So pervasive was the view that “capitalism means underdevelopment” that people read it back into some of the Marxist classics. Baran quoted Lenin to back up his case, while even someone as perceptive as Nigel Harris could ascribe such views to “the Bolsheviks in 1917”. [67]
Lenin’s writings on imperialism had in fact put forward a completely different view, as did Leon Trotsky’s writings of the late 1920s. Lenin wrote that the export of capital “accelerates the development of capitalism in the countries to which it is exported” [68], while Trotsky wrote that capitalism “equalises the cultural and economic development of the most advanced and most backward countries” [69], even if as it did so “developing some parts of the world economy while hampering and throwing back the development of others”. [70]
What mainstream dependency theory did do for a period was provide an ideological justification for methods which enabled the rulers of some politically independent states to achieve impressive levels of accumulation, even if only for a period. Argentina’s rate of economic growth through the 1950s and 1960s was comparable with that of Italy [71] and by the early 1970s a third of its workforce was in industry, with only 13 percent on the land. [72] Brazil’s 9 percent growth rate was one of the highest in the world [73] and by the mid-1980s the Economist could refer to Sao Paulo as “a Detroit in the making”. [74] South Korea experienced rapid economic growth of about 8 percent a year after a general, Park Chung Hee, seized power in 1961 and forced the big firms (or chaebols) to work within a framework established by the state and embarked on state capitalist industrialisation.

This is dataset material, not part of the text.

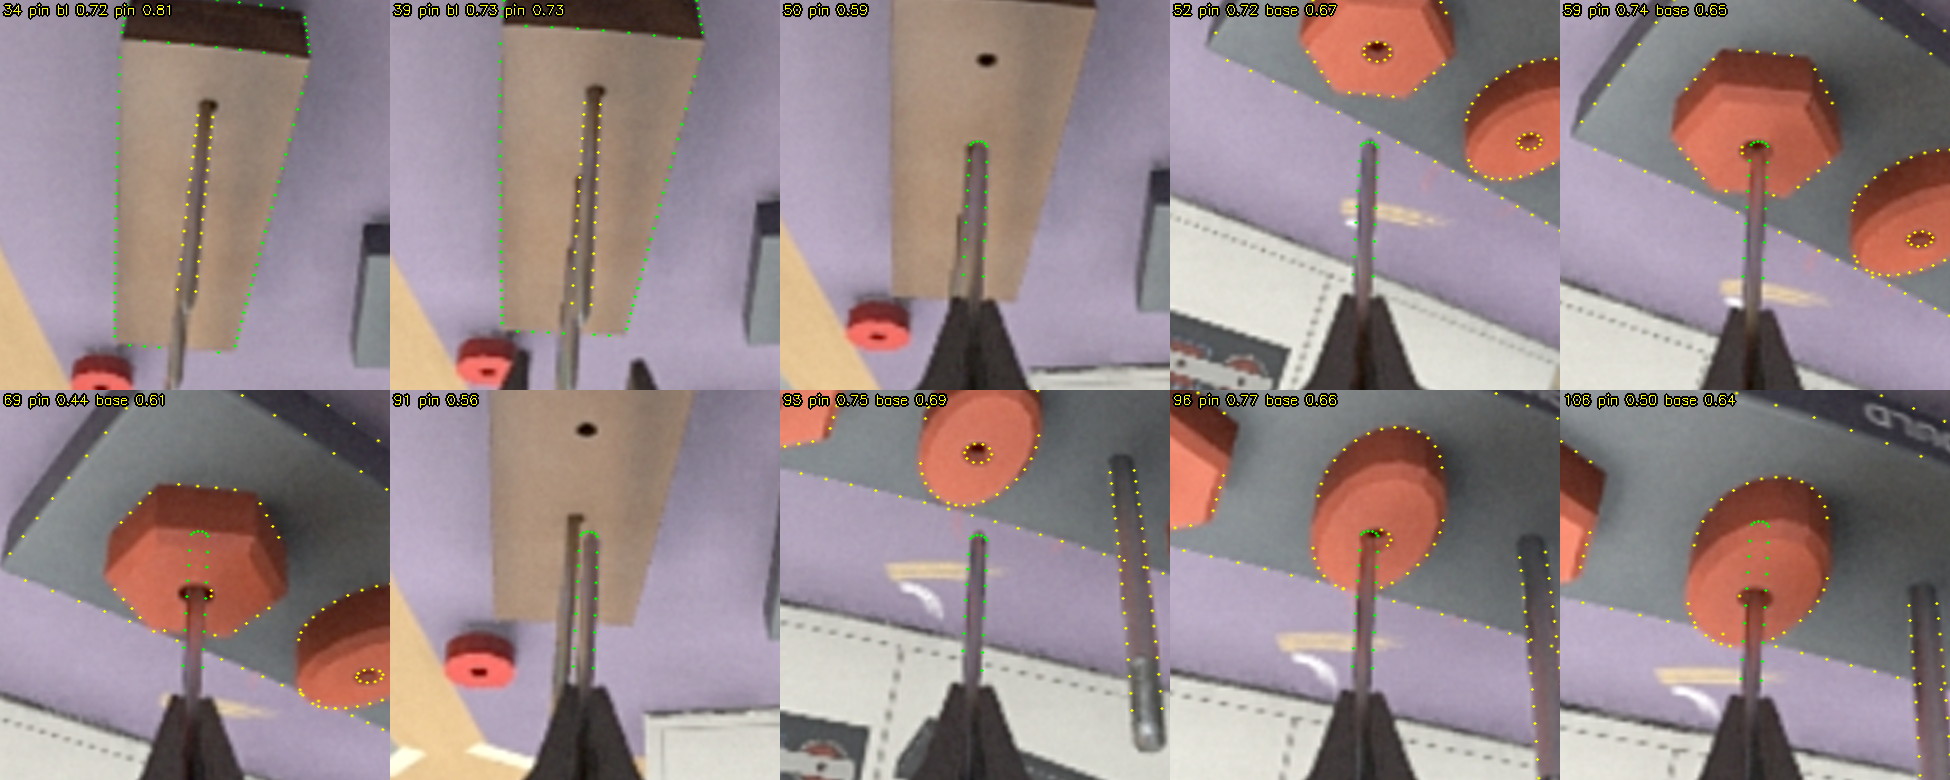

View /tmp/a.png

China, where state control of the economy came closest to the Russian model endorsed by the radical dependency theorists, had an economic growth rate no higher than these figures once it had completed the first short stage of economic recovery from 20 years of civil war and Japanese invasion. The imposition of plans which diverted resources towards new heavy industries – steel, cement, electricity – in a very poor, overwhelmingly agricultural country like the China of the early 1950s meant squeezing the living standards of the mass of the population. What the peasants had gained through land reform in the previous decade, they now lost through rigorously enforced taxation of their output. Then came the ultimately disastrous attempt at collectivisation through so-called People’s Communes, in an attempt to bring about a “Great Leap Forward” in economic development. The leap cut total agricultural output, led to famine in vast areas of the countryside and had to be abandoned. Much of the new industry was far from efficient. The growth of heavy industry out of all proportion to what was happening in the rest of the economy led to acute shortages of inputs needed to keep plants running, and to the production of other goods which had no immediate use. There were massive swings between spells of fast industrial expansion and spells of near stagnation, and many of the grandiose new giant plants were only able to work at a fraction of their capacity.

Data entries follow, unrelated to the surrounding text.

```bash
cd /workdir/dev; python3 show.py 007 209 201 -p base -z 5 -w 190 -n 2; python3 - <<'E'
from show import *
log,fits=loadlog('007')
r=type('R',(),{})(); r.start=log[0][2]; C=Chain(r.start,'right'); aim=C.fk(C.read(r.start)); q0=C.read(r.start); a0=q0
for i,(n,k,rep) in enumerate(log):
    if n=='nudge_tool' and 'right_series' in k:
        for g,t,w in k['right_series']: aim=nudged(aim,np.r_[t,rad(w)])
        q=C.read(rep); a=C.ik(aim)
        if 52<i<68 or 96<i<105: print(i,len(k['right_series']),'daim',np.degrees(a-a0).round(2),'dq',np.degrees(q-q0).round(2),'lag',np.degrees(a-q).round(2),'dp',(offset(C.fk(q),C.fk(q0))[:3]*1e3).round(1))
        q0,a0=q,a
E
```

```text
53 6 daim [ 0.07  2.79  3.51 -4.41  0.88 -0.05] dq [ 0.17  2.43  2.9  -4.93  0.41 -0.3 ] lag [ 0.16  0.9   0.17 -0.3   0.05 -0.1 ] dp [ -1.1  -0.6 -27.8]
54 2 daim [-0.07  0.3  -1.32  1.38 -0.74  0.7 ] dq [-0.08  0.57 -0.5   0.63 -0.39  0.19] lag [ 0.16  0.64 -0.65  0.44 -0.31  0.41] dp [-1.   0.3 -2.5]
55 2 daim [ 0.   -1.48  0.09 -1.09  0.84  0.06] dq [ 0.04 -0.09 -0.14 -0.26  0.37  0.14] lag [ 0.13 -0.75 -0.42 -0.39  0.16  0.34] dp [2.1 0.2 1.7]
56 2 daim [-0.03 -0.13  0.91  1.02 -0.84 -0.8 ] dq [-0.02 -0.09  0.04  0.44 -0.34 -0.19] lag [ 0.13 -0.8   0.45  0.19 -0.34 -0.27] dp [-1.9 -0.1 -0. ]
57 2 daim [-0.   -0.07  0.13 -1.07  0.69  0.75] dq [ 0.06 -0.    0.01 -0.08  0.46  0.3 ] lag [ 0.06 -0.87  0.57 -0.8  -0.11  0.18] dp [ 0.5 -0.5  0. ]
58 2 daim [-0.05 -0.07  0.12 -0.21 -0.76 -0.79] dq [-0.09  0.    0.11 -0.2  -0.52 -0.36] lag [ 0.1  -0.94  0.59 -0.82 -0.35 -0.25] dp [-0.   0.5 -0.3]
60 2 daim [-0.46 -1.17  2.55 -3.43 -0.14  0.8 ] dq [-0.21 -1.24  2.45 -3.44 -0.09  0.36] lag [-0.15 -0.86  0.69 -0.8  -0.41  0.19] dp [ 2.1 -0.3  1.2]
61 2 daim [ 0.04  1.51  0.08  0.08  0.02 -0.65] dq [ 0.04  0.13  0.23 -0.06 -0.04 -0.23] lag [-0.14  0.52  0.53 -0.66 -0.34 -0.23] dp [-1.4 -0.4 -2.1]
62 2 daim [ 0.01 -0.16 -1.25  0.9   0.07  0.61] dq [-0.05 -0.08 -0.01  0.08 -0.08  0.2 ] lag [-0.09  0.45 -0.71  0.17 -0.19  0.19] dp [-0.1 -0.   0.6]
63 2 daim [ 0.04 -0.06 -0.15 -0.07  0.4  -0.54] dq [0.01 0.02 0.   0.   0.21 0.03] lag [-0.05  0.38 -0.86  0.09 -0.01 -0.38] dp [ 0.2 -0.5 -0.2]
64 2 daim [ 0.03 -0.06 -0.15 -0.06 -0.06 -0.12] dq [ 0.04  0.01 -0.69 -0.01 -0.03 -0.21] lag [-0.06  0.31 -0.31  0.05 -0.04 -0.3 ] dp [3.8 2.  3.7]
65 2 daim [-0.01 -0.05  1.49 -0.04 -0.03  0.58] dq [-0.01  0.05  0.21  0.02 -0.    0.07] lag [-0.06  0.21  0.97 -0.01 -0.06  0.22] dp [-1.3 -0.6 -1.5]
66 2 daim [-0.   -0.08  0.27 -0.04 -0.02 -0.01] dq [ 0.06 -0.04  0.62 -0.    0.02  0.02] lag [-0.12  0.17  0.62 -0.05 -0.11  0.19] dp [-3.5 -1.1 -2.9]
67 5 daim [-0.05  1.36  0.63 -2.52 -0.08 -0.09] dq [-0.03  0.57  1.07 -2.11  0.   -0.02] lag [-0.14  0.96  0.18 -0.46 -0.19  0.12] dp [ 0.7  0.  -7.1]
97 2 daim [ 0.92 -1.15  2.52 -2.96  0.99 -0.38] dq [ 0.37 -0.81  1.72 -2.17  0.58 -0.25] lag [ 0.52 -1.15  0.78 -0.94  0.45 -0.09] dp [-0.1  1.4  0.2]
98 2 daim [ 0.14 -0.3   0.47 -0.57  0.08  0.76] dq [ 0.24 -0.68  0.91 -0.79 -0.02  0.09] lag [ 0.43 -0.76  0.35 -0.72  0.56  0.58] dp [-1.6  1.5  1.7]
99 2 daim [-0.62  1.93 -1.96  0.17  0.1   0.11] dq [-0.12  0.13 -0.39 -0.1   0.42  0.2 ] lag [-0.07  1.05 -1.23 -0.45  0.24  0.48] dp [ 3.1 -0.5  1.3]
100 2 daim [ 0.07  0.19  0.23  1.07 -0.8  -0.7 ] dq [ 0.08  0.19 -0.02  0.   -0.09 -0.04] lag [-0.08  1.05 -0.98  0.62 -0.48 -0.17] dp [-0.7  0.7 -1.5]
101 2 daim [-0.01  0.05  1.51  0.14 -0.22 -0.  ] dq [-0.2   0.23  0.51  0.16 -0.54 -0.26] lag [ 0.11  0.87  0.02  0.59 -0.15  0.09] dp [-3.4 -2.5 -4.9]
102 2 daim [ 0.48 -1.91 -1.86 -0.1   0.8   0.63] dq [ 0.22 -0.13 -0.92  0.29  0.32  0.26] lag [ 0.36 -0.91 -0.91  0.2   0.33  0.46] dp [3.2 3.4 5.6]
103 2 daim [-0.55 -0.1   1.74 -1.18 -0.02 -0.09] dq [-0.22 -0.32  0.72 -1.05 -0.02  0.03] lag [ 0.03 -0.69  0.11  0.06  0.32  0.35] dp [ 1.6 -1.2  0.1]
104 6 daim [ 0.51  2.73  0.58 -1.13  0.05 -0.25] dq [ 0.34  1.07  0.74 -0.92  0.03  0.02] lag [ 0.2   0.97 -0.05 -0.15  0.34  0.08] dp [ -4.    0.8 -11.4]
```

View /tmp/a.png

There was usually growth even in countries that were not as successful as Brazil and South Korea. The manufacturing output in India grew by 5.3 percent a year from 1950 to 1981, and agricultural output by 2.3 percent, even if there was continual disappointment at the economy’s inability to exceed a “Hindu” growth rate of 4 percent. Sub-Saharan Africa had “per capita growth rates of around 2 percent in the early 1960s” which “rose to nearly 5 percent by the end of that decade”. [75] Egypt, whose leader Abdul Nasser nationalised almost all of industry, grew about 6 percent per year through the first half of the 1960s. Such outcomes in terms of levels of economic growth were enough to convince one “revisionist” Marxist, Bill Warren, to come to the conclusion in the early 1970s that most of the rest of the left were wrong. Countries in the Third World could catch up with the West without breaking with capitalism:
The prospects for successful capitalist economic development (implying industrialisation) of a significant number of major underdeveloped countries are quite good ... Substantial progress in capitalist industrialisation has already been achieved ... In so far as there are obstacles to this development, they originate not in current imperialist-Third World relationships, but almost entirely from the internal contradictions of the Third World itself ... The imperialist countries’ policies and their overall impact on the Third World actually favour its industrialisation ... [76]

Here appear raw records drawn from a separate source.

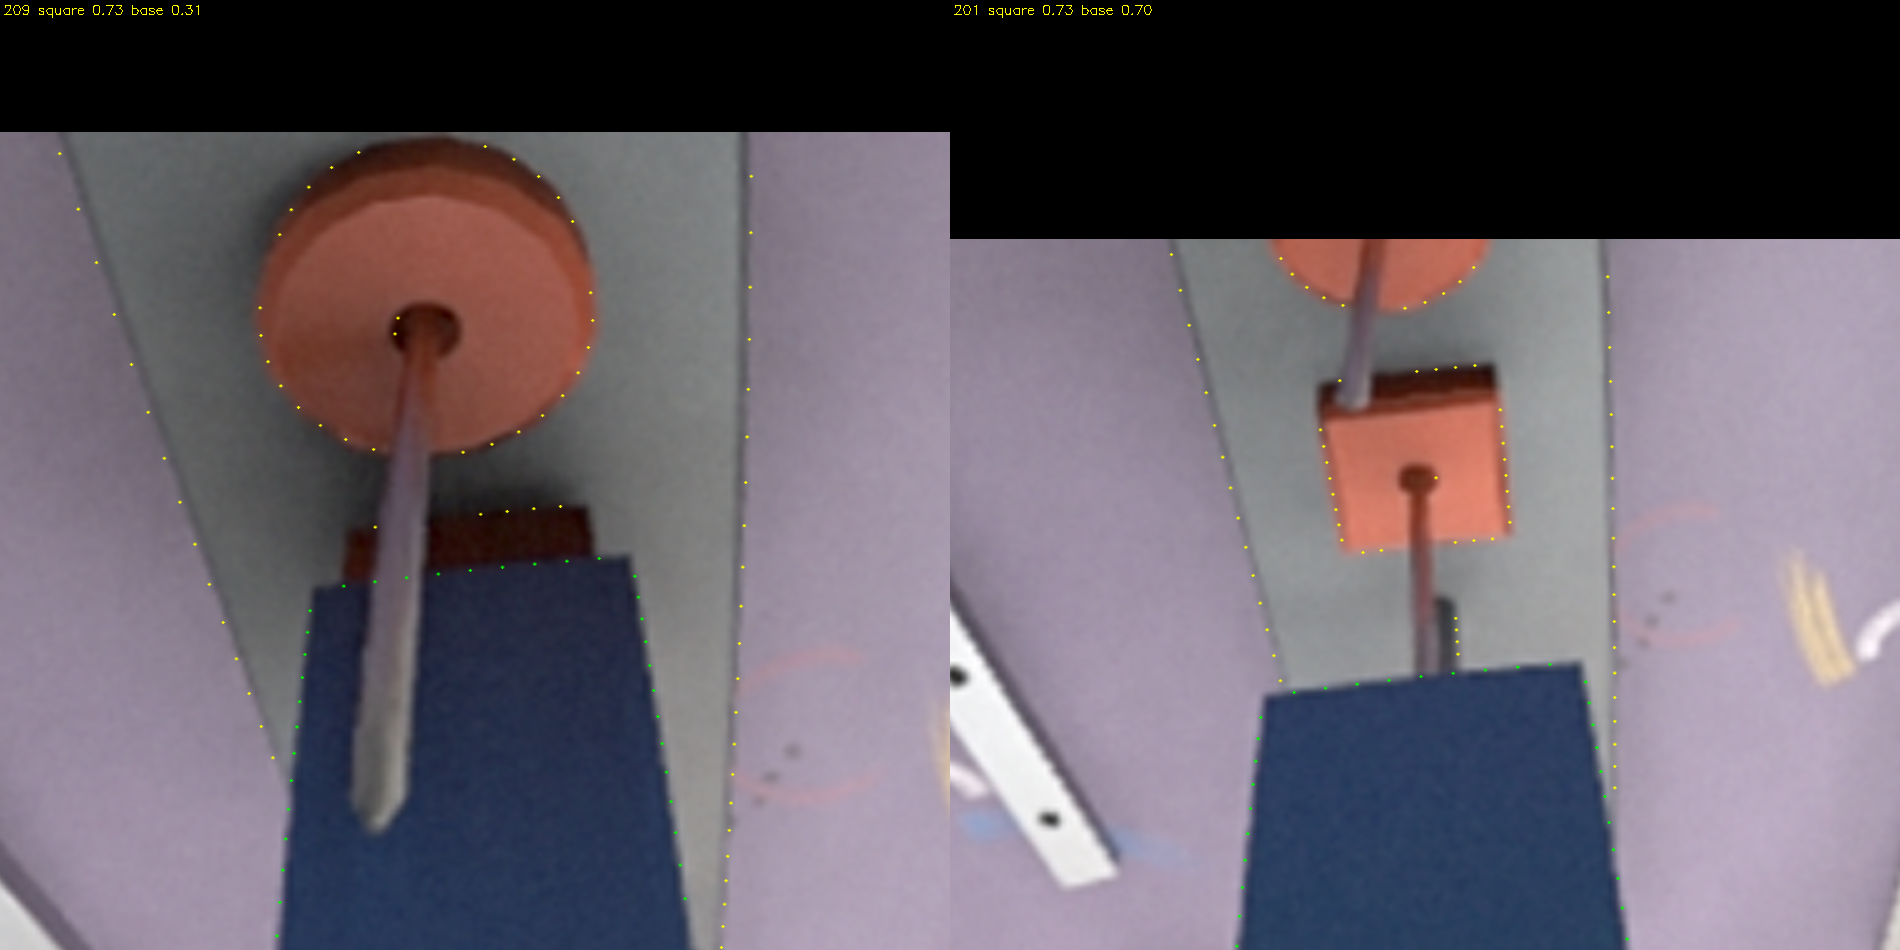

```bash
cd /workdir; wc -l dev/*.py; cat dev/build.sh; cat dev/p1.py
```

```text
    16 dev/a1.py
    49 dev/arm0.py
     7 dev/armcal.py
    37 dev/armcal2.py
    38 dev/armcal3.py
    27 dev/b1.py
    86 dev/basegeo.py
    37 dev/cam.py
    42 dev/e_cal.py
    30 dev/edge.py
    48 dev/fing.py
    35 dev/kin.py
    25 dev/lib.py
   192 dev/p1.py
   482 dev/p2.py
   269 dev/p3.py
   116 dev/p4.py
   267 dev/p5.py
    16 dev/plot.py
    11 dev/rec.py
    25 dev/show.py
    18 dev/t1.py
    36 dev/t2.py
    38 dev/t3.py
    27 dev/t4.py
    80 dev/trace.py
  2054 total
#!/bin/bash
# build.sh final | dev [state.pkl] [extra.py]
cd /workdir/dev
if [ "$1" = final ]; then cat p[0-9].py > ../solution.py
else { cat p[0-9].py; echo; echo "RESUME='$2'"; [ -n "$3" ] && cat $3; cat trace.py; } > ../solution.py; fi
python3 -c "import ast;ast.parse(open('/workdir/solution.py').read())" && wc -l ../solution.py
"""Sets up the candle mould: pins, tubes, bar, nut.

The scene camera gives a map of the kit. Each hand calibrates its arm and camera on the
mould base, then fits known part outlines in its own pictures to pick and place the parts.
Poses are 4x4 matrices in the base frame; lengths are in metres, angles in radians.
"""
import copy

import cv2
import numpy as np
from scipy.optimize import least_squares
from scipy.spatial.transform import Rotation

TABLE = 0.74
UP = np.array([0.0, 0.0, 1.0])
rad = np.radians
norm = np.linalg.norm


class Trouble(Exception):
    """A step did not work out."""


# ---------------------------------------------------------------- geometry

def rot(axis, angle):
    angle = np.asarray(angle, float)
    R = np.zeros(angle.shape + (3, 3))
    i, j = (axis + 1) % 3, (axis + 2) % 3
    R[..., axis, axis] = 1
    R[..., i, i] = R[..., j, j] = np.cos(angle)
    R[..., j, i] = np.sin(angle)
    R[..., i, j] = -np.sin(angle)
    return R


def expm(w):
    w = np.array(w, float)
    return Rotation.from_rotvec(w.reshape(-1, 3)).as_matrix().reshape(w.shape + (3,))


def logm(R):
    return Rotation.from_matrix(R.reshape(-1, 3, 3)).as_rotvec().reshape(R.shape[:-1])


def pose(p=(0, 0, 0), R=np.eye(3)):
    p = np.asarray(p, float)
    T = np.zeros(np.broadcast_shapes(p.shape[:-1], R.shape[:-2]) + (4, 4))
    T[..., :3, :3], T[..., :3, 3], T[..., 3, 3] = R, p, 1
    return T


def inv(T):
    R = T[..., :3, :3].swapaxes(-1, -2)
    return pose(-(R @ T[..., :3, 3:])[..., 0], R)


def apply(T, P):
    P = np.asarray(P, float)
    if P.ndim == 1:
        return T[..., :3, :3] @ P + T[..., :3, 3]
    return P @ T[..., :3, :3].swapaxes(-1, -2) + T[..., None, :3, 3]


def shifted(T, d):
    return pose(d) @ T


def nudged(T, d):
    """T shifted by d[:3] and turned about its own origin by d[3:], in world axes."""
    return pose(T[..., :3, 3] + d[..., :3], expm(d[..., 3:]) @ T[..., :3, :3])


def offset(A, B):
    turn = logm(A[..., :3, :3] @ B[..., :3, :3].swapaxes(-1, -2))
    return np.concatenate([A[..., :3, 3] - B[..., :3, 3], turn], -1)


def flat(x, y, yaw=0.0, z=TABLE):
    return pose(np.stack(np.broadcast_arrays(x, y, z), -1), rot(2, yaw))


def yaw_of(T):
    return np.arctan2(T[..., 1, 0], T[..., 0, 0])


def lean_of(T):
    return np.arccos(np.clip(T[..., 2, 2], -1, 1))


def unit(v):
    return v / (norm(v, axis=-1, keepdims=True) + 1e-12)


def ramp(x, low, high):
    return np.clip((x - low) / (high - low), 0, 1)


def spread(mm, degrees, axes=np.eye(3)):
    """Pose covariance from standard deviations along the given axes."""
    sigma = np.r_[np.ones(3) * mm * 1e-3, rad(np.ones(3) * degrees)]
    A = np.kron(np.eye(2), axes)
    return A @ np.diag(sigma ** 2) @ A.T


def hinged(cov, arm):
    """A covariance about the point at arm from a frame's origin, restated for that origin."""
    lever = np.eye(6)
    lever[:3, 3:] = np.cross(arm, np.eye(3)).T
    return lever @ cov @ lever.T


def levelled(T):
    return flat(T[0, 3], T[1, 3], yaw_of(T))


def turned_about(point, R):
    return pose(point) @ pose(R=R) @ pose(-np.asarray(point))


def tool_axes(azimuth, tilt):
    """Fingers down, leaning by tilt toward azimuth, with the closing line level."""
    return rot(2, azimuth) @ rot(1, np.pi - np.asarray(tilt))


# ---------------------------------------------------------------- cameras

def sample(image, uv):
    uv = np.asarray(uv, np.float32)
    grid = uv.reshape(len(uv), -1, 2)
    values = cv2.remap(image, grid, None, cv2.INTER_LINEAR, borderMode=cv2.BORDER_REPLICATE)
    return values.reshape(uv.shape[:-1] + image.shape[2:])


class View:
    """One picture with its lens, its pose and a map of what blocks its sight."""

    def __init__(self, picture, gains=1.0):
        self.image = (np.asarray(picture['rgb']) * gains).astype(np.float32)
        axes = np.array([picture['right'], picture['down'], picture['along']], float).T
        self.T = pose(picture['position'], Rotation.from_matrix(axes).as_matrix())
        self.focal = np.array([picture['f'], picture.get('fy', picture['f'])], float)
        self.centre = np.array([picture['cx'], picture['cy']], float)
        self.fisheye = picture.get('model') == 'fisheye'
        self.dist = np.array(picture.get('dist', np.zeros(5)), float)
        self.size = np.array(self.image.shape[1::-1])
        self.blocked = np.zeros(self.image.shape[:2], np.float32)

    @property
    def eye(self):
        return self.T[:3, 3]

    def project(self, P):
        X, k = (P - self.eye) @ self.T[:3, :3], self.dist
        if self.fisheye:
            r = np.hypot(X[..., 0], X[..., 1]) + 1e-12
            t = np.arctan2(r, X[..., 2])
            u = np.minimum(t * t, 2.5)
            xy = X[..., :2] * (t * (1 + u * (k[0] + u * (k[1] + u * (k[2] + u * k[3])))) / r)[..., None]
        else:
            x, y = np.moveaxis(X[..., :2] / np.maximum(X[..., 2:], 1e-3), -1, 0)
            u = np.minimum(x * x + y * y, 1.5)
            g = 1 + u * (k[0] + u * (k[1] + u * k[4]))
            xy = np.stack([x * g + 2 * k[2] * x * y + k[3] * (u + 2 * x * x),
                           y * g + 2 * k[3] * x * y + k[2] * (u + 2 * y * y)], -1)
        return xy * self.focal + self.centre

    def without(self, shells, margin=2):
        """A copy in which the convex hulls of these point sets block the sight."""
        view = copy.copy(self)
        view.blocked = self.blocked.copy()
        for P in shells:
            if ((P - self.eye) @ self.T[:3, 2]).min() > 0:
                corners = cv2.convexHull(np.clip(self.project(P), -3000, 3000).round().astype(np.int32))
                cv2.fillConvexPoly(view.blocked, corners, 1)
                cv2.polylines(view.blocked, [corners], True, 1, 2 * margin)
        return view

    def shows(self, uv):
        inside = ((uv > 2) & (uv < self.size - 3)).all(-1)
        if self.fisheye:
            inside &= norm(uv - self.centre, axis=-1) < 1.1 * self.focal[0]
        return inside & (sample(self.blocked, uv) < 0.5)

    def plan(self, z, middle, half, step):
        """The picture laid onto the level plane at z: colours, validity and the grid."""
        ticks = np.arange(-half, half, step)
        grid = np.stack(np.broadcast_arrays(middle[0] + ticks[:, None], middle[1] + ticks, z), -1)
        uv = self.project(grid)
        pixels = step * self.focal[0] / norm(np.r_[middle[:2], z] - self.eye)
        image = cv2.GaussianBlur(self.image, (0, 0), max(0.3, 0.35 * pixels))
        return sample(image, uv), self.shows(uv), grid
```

He provided figures showing the real per capita economic growth that was in fact happening. In challenging the assumption of the radical version of dependency theory he was on strong ground. So too was he when he made the point that if the left saw its main priority as supporting industrialising regimes as “anti-imperialist” it could “find itself directly supporting bourgeois regimes which, as in Peru and Egypt, exploit and oppress workers and peasants while employing anti-imperialist rhetoric”. [77]
But lacking from his analysis was any real accounting for the enormous unevenness between Third World countries, even though his own figures showed that per capita annual growth in two of the most populous countries, India and Indonesia, was only 1.2 percent and 1 percent (compared to 6.8 percent for South Korea, 4.9 percent for Thailand and 7.1 percent for Zambia). He also failed to see that rapid capitalist development was not necessarily smooth and uninterrupted through time:
Private investment in the Third World is increasingly creating the conditions for the disappearance of imperialism as a system of economic inequality between nations of the capitalist world system, and ... there are no limits, in principle, to this process. [78]
This led him to make a prediction that would soon be put to the test – and proved dramatically wrong:
As for future prospects, the World Bank’s view is that the majority of countries in the 1970s will, as in the 1960s, remain free of debt servicing problems ... The first three years of the 1970s strongly suggest that this will be the case. [79]
Warren had taken the crude account by Gunder Frank and Baran that had maintained development was an impossibility of and simply turned it upside down. Lacking was any sense of the chaotic, unpredictable character of economic growth for the weaker sections of the world system that Trotsky insisted on when recognising that capitalism does not always lead to stagnation:
By drawing countries economically closer to one another and levelling out their stages of development, capitalism operates by methods of its own, that is to say, by anarchistic methods which constantly undermine its own work, set one country against another, one branch of industry against another, developing some parts of the world economy while hampering and throwing back the development of others ... Imperialism ... attains this “goal” by such antagonistic methods, such tiger leaps and such raids upon backward countries and areas that the unification and levelling of world economy which it has effected is upset by it even more violently and convulsively than in the preceding epoch. [80]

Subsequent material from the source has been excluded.